Дед при защите дал наивысшую оценку.
Петровский сказал на банкете:
«Ты в сорочке родился».
Тогда я и вспомнил тот день, когда за нами гонялся «мессершмитт», свое размышление над словами Старовойтова. После госпиталя Старовойтов пошел командиром МЗА во фронтовой полк противоздушной обороны и погиб при штурме Кенигсберга. О смерти его сообщили Глаше — видимо, только ее адрес нашли в кармане лейтенанта. У Глаши болел двухмесячный Витька, и мать ее, боясь, что похоронка на Виктора, прятала и не вскрывала конверт с полковым штемпелем до письма от Виктора — из госпиталя.
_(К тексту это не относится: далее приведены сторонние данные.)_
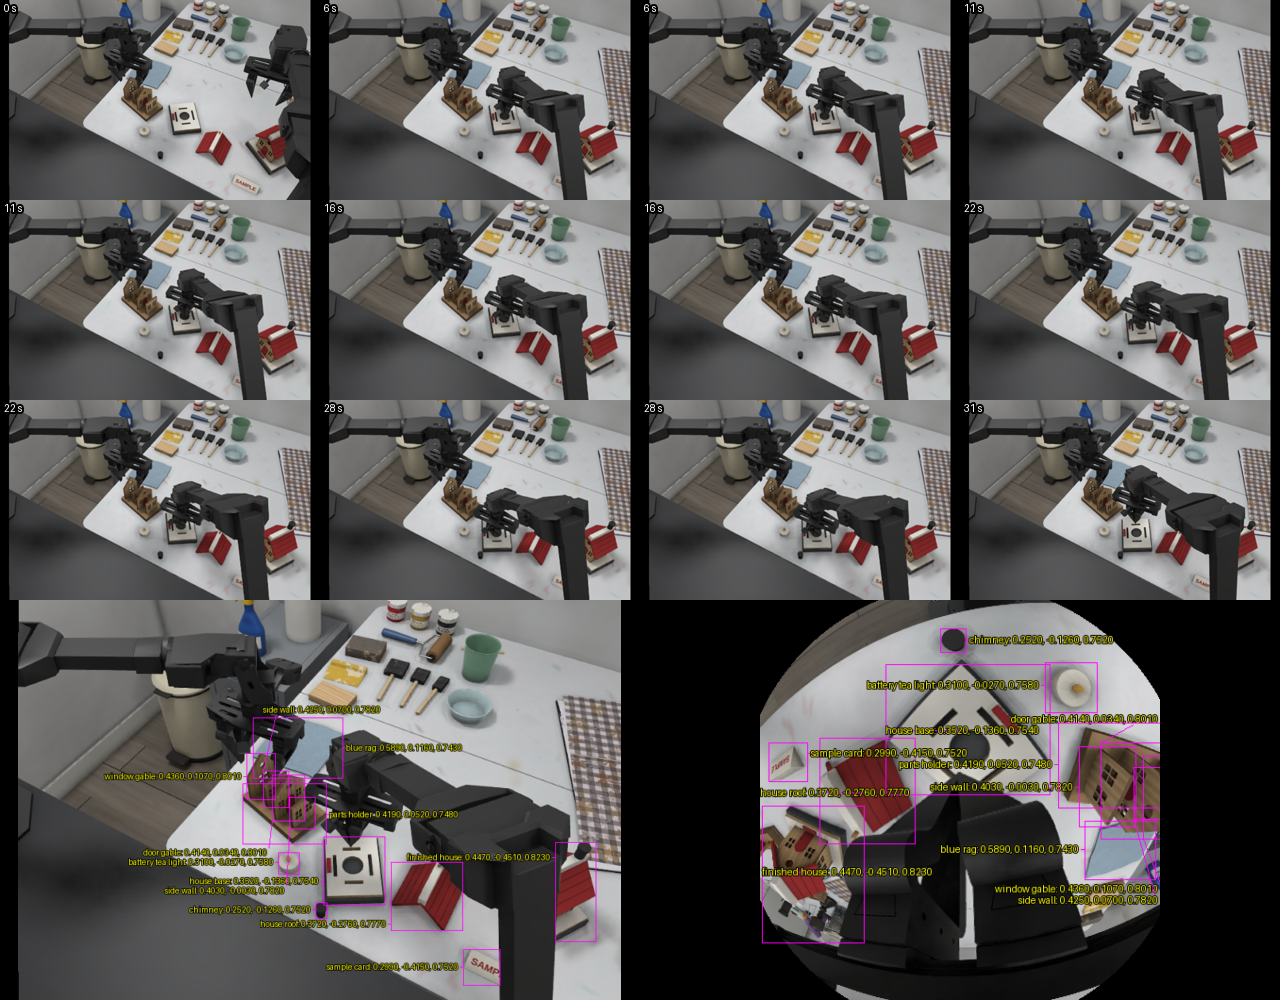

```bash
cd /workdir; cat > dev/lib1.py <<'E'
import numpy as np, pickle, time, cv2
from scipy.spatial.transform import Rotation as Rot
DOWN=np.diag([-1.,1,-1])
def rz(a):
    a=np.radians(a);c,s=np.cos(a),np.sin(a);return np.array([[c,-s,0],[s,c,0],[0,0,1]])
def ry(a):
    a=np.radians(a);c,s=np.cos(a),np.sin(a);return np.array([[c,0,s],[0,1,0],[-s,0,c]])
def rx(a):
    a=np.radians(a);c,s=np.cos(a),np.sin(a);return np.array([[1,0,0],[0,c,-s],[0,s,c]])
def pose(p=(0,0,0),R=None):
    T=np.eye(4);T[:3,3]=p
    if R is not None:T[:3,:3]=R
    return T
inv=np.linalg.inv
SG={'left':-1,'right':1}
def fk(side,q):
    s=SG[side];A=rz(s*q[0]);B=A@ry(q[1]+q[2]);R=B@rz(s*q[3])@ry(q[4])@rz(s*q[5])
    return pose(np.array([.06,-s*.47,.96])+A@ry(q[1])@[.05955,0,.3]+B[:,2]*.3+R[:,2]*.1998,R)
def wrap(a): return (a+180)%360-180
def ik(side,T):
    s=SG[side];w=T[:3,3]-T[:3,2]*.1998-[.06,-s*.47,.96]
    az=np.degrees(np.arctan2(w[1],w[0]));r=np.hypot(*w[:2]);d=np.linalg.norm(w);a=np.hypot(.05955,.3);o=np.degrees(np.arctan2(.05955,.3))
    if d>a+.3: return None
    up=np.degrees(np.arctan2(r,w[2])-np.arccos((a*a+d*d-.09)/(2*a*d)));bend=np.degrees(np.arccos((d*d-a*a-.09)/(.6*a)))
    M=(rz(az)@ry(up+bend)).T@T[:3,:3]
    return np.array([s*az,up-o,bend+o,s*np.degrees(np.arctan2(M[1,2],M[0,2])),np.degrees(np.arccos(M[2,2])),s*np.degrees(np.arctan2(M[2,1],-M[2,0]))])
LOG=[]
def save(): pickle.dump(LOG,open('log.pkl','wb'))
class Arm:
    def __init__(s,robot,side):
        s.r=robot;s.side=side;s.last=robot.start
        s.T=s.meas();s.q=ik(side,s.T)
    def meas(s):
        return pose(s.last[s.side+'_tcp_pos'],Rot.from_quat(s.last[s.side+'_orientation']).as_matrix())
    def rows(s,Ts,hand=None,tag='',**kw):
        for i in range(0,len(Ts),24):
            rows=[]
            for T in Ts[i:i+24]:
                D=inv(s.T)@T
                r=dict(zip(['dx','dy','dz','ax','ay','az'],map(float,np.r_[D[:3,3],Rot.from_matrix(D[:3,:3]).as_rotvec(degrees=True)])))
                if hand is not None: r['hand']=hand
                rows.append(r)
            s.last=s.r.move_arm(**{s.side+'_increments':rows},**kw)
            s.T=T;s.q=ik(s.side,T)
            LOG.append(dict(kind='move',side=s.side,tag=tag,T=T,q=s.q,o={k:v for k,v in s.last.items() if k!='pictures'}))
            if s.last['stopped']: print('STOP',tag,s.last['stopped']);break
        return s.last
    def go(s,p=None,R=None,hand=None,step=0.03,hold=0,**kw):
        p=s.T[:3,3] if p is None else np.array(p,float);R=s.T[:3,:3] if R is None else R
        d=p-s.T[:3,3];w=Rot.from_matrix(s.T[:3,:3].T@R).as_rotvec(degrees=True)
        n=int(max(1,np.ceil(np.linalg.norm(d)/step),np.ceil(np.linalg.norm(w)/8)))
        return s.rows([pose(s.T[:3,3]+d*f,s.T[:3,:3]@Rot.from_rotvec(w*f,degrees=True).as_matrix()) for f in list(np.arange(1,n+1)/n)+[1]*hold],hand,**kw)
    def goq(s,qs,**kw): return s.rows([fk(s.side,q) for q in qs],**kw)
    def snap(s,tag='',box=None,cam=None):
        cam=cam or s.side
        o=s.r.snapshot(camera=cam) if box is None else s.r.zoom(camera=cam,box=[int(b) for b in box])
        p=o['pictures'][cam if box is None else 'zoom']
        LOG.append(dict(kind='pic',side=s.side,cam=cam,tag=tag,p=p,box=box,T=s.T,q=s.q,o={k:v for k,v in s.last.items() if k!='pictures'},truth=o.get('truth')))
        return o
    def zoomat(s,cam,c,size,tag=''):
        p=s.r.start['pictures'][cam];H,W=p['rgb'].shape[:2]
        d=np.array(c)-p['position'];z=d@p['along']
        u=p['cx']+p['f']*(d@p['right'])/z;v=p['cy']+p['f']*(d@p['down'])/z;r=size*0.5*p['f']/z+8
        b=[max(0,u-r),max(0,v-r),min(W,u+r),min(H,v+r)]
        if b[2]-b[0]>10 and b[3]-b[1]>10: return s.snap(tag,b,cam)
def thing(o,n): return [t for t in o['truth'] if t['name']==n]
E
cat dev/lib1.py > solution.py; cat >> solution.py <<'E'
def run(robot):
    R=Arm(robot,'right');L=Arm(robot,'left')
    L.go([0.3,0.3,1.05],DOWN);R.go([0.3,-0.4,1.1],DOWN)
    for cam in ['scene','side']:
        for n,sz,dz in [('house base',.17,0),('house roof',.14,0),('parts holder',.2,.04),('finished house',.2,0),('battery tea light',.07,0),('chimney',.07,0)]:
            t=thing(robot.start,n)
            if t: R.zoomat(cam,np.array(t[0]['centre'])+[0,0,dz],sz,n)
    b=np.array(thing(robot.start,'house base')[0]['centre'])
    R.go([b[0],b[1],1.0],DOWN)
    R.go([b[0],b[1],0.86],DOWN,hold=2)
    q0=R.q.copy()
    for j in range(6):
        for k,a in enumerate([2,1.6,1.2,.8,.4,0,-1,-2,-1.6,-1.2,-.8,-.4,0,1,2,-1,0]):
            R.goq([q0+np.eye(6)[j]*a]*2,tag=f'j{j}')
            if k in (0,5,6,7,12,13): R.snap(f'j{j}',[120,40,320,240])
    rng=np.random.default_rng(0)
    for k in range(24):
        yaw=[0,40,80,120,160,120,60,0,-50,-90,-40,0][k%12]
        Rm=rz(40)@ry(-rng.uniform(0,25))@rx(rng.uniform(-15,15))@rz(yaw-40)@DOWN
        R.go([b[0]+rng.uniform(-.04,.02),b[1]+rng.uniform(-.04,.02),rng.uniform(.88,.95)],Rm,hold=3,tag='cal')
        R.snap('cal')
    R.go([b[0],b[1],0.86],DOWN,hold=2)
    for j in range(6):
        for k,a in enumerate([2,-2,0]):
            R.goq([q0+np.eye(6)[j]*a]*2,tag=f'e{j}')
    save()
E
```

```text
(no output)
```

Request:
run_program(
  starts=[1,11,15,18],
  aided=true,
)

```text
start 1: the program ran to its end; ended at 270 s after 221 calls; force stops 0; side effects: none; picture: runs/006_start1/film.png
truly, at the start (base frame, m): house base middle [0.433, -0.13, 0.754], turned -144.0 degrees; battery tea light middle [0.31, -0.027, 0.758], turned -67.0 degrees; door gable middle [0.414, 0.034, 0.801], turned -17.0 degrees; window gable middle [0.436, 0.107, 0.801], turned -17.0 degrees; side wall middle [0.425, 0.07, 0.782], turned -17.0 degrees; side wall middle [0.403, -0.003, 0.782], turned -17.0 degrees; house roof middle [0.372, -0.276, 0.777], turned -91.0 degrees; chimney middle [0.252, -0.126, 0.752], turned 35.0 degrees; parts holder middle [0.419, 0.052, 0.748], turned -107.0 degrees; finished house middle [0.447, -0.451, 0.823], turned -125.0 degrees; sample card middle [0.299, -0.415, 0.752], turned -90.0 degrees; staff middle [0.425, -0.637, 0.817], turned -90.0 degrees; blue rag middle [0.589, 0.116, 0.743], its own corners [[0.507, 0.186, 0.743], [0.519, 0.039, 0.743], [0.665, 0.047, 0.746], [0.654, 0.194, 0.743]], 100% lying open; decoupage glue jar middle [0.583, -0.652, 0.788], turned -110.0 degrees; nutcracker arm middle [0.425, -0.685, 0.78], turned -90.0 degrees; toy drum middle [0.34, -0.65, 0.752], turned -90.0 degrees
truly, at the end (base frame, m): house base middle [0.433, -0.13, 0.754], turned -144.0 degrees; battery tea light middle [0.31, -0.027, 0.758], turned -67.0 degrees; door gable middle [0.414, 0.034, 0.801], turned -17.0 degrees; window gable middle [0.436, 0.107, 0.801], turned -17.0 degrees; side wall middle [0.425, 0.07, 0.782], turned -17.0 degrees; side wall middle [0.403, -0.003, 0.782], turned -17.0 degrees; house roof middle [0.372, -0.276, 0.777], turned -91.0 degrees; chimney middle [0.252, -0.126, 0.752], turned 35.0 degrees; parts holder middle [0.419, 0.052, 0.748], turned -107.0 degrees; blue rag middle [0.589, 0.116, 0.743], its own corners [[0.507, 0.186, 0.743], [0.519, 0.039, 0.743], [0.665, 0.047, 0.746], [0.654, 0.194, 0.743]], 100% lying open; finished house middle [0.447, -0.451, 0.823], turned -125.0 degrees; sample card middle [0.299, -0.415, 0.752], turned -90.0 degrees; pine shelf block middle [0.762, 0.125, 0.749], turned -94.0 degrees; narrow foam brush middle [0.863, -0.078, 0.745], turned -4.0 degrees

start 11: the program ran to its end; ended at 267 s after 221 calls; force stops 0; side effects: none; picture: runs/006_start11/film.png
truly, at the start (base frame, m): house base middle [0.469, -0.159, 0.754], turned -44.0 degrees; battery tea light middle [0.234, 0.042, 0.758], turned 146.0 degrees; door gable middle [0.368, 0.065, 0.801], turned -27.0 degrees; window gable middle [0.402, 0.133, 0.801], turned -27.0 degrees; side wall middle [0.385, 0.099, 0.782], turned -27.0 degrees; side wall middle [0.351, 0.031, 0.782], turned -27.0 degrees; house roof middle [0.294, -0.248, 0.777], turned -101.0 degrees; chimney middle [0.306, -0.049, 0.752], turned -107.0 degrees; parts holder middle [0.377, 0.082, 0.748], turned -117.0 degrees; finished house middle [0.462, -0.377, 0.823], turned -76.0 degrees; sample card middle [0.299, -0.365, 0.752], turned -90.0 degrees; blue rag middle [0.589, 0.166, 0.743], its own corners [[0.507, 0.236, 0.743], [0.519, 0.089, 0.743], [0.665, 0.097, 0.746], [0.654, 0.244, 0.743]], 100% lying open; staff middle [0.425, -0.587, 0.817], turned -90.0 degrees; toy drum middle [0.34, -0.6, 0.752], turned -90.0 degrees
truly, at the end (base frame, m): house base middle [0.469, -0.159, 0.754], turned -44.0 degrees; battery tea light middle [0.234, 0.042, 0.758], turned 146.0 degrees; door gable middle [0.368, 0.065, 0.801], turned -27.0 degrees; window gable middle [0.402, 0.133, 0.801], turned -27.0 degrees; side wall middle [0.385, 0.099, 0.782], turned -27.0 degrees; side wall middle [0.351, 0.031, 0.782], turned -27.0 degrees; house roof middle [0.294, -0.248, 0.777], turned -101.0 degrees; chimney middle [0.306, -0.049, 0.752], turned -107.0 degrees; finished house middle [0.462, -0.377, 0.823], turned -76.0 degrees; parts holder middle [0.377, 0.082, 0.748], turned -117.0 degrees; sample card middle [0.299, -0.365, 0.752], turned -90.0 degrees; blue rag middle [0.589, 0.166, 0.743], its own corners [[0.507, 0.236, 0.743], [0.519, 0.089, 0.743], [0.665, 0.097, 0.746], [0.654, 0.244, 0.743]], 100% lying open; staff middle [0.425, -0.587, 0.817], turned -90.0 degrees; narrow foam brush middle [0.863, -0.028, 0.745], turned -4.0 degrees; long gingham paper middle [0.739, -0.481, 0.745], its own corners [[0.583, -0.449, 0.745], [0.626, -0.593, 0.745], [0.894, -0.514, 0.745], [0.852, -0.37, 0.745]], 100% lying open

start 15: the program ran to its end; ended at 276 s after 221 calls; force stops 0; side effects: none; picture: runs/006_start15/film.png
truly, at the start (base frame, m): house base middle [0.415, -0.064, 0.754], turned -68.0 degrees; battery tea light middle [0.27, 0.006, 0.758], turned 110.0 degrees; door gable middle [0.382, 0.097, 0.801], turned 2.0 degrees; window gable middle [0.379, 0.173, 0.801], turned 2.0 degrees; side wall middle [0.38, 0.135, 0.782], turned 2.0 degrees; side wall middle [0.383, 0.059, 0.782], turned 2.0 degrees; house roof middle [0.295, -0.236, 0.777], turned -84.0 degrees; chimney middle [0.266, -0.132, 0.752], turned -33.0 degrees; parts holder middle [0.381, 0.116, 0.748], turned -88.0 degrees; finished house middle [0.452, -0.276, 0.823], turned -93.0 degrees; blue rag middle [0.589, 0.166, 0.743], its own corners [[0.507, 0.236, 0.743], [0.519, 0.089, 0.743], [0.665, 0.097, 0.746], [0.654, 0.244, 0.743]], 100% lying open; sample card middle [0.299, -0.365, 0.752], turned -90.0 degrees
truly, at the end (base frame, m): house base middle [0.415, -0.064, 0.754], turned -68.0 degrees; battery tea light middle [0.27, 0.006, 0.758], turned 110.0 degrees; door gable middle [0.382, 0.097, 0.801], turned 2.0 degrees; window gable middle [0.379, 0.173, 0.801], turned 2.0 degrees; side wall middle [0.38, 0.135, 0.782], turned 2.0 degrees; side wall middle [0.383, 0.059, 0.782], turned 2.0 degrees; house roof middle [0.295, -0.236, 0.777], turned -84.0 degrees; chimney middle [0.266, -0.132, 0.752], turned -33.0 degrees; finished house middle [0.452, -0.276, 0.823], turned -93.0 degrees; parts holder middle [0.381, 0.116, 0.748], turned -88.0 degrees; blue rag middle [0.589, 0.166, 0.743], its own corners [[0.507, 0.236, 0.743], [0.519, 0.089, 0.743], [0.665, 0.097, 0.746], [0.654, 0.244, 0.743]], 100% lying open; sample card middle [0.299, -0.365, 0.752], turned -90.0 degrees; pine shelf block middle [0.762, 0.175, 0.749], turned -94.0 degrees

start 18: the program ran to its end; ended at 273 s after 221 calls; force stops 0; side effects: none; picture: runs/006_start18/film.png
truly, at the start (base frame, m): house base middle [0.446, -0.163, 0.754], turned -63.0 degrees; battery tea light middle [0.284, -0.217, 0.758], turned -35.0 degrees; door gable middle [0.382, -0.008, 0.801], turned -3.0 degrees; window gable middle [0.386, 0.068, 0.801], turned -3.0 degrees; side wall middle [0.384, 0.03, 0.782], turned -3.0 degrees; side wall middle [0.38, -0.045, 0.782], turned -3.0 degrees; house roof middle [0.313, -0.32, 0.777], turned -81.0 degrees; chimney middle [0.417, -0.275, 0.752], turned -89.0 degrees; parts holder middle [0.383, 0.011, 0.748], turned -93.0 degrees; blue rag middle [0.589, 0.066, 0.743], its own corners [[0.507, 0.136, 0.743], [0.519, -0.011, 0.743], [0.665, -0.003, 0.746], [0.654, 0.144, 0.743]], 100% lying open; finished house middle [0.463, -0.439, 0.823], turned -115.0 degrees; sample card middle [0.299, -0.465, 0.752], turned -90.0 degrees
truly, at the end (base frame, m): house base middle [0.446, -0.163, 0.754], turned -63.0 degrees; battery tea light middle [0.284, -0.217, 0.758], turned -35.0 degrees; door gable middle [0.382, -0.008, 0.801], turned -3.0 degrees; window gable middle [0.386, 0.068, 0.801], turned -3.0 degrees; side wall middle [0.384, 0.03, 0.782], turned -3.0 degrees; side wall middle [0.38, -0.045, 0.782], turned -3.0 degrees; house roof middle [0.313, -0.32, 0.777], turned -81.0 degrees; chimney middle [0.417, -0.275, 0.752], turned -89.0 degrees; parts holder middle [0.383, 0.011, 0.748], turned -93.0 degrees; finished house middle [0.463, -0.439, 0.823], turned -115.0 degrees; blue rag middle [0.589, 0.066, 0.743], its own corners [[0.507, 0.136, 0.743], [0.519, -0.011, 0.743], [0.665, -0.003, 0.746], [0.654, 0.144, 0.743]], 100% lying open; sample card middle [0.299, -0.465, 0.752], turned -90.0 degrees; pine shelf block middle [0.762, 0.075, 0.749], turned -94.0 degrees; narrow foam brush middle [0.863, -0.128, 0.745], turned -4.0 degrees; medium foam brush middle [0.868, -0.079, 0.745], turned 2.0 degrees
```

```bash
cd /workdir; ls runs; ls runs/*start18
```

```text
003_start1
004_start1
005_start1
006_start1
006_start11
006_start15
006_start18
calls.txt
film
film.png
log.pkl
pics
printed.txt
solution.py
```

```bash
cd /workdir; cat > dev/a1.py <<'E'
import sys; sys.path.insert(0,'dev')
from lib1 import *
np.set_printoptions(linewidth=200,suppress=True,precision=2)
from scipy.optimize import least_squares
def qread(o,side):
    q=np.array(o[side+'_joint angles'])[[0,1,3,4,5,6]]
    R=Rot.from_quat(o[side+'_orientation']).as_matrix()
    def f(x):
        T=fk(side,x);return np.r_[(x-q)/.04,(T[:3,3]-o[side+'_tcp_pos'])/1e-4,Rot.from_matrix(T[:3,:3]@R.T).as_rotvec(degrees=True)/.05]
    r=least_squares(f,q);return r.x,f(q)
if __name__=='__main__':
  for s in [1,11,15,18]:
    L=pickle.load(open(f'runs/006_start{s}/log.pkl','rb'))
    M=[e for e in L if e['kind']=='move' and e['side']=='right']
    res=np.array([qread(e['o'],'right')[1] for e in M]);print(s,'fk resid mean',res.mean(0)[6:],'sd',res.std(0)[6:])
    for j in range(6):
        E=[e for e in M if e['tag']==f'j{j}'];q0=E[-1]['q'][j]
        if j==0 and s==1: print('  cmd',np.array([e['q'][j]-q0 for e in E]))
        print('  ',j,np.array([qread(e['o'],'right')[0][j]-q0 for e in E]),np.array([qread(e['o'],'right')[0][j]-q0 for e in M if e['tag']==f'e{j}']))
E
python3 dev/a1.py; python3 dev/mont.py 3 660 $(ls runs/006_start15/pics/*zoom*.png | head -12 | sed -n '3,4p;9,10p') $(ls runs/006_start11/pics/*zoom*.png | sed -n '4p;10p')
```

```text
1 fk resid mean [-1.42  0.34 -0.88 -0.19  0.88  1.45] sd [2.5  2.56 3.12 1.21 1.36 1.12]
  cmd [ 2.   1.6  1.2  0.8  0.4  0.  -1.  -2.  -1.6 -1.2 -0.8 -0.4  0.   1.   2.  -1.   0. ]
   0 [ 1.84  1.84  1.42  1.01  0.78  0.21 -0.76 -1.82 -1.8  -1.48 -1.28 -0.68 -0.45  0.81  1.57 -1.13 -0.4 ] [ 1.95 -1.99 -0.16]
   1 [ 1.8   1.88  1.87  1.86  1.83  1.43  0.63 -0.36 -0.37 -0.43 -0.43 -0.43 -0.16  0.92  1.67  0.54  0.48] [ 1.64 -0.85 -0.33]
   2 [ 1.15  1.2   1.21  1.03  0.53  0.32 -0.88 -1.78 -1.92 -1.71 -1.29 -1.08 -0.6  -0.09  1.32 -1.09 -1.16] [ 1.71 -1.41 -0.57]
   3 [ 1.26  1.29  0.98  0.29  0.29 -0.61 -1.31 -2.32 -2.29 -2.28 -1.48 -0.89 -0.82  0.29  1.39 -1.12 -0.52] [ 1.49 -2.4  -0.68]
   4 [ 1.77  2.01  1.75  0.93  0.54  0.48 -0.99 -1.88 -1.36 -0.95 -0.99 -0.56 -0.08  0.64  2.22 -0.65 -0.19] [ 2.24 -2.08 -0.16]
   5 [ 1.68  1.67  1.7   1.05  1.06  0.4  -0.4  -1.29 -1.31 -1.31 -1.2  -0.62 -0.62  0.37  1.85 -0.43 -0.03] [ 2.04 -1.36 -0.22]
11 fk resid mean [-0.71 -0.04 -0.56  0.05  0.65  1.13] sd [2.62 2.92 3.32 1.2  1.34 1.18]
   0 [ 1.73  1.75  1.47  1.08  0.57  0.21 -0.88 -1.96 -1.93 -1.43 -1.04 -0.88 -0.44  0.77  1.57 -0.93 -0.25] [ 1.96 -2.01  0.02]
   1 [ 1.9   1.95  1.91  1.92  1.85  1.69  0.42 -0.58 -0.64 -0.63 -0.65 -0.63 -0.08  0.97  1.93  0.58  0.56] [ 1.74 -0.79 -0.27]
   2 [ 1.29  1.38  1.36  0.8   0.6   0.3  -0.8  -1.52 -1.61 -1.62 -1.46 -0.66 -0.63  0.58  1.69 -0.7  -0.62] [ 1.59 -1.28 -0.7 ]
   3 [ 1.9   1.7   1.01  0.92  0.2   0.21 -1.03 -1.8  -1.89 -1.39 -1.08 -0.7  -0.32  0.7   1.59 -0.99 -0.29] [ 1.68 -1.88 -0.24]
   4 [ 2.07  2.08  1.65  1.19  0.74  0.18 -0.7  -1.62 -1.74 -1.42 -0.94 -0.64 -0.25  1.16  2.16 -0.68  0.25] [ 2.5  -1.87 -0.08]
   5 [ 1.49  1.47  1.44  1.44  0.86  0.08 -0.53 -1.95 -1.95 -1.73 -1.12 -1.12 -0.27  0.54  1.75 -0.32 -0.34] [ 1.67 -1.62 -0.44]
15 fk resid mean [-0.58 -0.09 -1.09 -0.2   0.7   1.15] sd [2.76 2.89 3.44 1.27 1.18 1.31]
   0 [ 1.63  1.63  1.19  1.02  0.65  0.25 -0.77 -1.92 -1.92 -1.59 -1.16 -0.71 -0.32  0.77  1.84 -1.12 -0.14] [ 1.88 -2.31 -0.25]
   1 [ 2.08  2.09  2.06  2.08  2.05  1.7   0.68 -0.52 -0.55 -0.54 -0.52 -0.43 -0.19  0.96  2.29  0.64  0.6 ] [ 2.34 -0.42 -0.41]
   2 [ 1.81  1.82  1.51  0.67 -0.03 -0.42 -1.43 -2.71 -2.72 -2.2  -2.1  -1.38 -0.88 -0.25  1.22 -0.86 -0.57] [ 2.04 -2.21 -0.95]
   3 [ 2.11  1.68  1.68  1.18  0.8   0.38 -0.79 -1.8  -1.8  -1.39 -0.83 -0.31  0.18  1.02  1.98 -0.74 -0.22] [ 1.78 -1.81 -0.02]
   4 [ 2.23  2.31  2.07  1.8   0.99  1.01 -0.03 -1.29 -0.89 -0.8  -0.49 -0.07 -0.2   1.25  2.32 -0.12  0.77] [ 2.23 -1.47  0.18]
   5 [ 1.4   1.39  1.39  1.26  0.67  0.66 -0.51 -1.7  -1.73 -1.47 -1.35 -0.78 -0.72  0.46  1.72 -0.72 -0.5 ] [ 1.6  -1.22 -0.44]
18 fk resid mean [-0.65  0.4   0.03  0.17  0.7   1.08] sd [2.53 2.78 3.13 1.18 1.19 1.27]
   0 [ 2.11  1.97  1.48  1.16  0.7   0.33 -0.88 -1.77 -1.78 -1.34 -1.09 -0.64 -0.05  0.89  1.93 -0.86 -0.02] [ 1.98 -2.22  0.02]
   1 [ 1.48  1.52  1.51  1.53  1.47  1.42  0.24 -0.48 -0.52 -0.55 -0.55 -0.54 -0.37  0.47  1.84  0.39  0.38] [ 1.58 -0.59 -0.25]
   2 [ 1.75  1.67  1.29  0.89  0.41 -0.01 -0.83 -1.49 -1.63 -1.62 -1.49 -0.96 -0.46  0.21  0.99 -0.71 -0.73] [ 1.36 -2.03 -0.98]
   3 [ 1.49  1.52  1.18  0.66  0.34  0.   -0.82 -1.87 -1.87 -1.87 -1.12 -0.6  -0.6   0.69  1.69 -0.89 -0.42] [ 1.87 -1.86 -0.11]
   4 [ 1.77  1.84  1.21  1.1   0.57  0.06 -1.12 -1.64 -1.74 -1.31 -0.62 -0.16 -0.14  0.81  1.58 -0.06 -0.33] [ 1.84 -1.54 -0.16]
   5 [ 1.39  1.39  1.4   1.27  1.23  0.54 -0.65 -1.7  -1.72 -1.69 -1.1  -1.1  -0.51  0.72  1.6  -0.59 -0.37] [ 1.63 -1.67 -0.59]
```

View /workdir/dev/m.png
Было это уже после Победы.
«В один день и радость, и горе, — рассказывала Глаша. — Мальчик мой слабенький после болезни, у меня пропало молоко. Плакала я как по брату. А много ли видела бедолагу? Раза три сестры свозили меня на каталке к нему в палату, в соседний барак, он сам попросил, сначала был в тяжелом состоянии. Потом повезли нас в разные тыловые госпитали, и я забыла о нем, лицо хорошо не помнила. Пока не прочитала похоронку. Тогда вспомнила. Каким он был после ранения. И в госпитале. Беспомощный, как ребенок. Ему хотелось ласки. По-моему, он был сирота».
Мне, комсоргу, стоило бы знать биографию молодого офицера, комсомольца. Я не помнил. И через много лет казнил себя за это. Долго искал Качеряна, командира батареи. Нашел. Нет, Старовойтов не сирота, наоборот, из многодетной семьи, городской, Качерян хорошо помнил.
…Подвыпив на банкете, добавив у меня дома Валиных настоек на травах, которыми она натирала детей, Миша Петровский развивал тезис о моем дьявольском везении:
«Ты всегда попадаешь в свежую струю».
Умная Валя деликатно заметила:
«Свежее нужно уметь почувствовать. Предугадать. Как погоду».
«Вот! — словно обрадовался лучший друг мой. — О том же я и говорю. У тебя — нюх. У тебя, Павел, нюх, прости, как у охотничьей собаки».
Валя смолчала, но я заметил, не понравилась ей «пьяная философия» человека, к которому она, между прочим, хорошо относилась до того.
В тот вечер, после ухода Петровского, Валя сказала:
«Он завидует тебе».
Сказала с разочарованием, с горечью. Я заспорил:
«Чему завидовать? Он на два года раньше защитился»
«Все равно завидует».
И с того дня относилась к Петровским, к нему, к ней, даже к детям, с критическим скепсисом. Меня это задевало, возможно, даже обижало, — если дружить, то должна быть полная искренность, — и я корил жену. Она принимала мои упреки, была подчеркнуто внимательной к Михаилу, гостеприимной, но я чувствовал: нет, не то, что было раньше.
У меня достаточно еще трезвости, чтобы понимать, что не могу я до глубокой старости или до последнего вздоха возглавлять кафедру. Я знаю положения и практику. Да и вся моя тридцатилетняя научная деятельность была направлена на то, чтобы подготовить смену. Себе. Своим коллегам. Я радовался открытию каждого талантливого человека. С горением руководил кандидатской, консультировал докторскую той же Марии Романовны Титовец. Не принял ее племянника Геннадия Барашку? Но таких, бесталанных, но нагло лезущих в науку с помощью отцов, теток, дядей, всегда не принимал.